The interviewees kept asking them for the same thing in the play, Sapp and Tommy said — tell the truth.

“We took it to mean don’t sugarcoat it, don’t shy away from complexities,” Tommy said. “There was a lot of internal fighting and factionalism and differing ideas of political agendas, almost all stemming from the incredibly high levels of infiltration. The risk of covering the depths of infiltration is to expose the mistakes they made, but in telling the whole story we illuminated what the sacrifice was for them. Not everybody comes off looking great, but they all come off looking like they care about humanity. The passion they have for the welfare of their fellow man is truly inspiring.”

Sapp said he’s been surprised to see audience members sobbing and he’s witnessed some touching moments too, such as Fred Hampton Jr., the son of a Panther killed by the Chicago police, meeting his father’s attorney for the first time.

“He said to him, ‘I remember you in your mother’s belly,’ and Fred’s whole face just melted,” Sapp said. “They were having a conversation they’d never had in the theater, and it was so moving. They’re bonded forever because of this play.”

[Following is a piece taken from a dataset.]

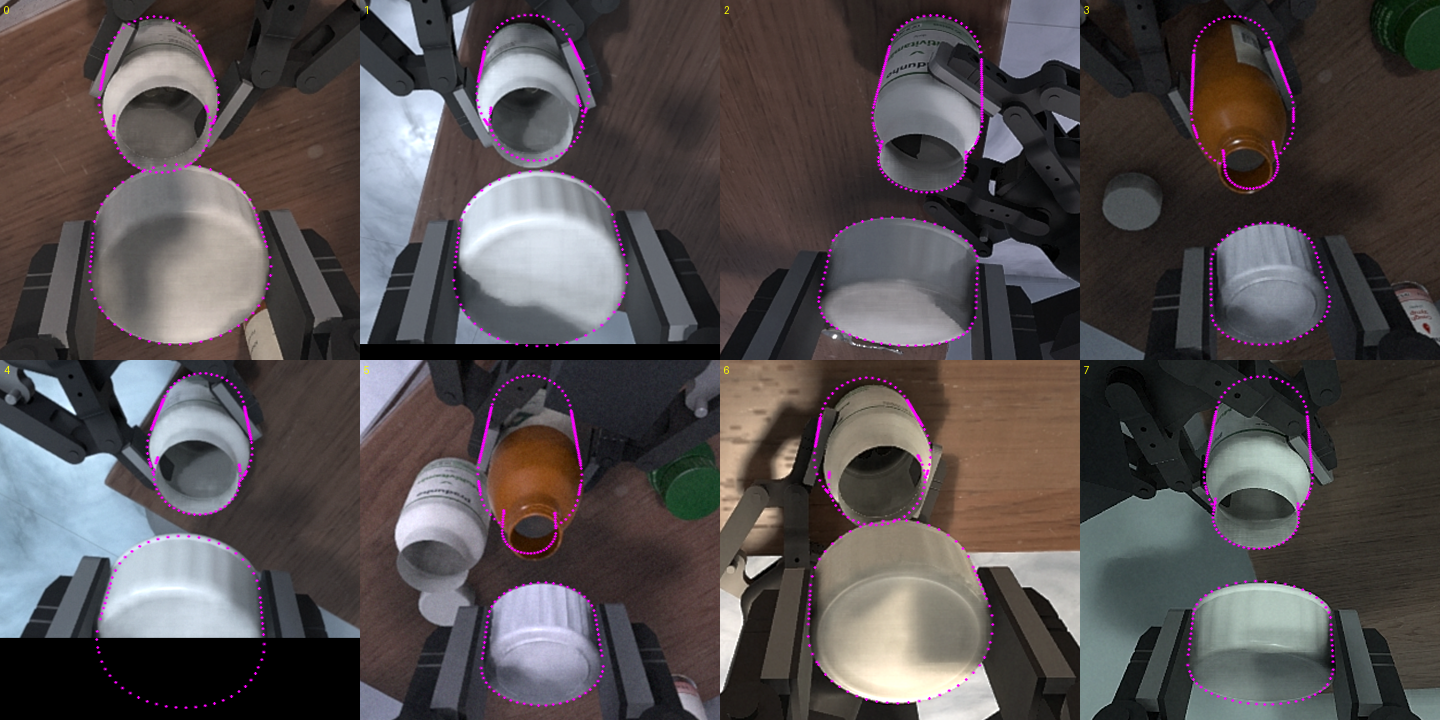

“Party People” deals with things such as what younger and older activists can teach one another, Sapp said. The problems these groups were fighting against in the ’60s and ’70s have clearly not disappeared, he argued, mentioning, as an example, the police shooting of Michael Brown, an unarmed African-American teenager, in Ferguson, Mo.

“I think it’s an important story to hear — it speaks to the now,” Sapp said about the play. “It really was a class struggle and it continues to be a class struggle. The term ‘All power to all the people’ sounds cliché, but it really is all power to all the people.”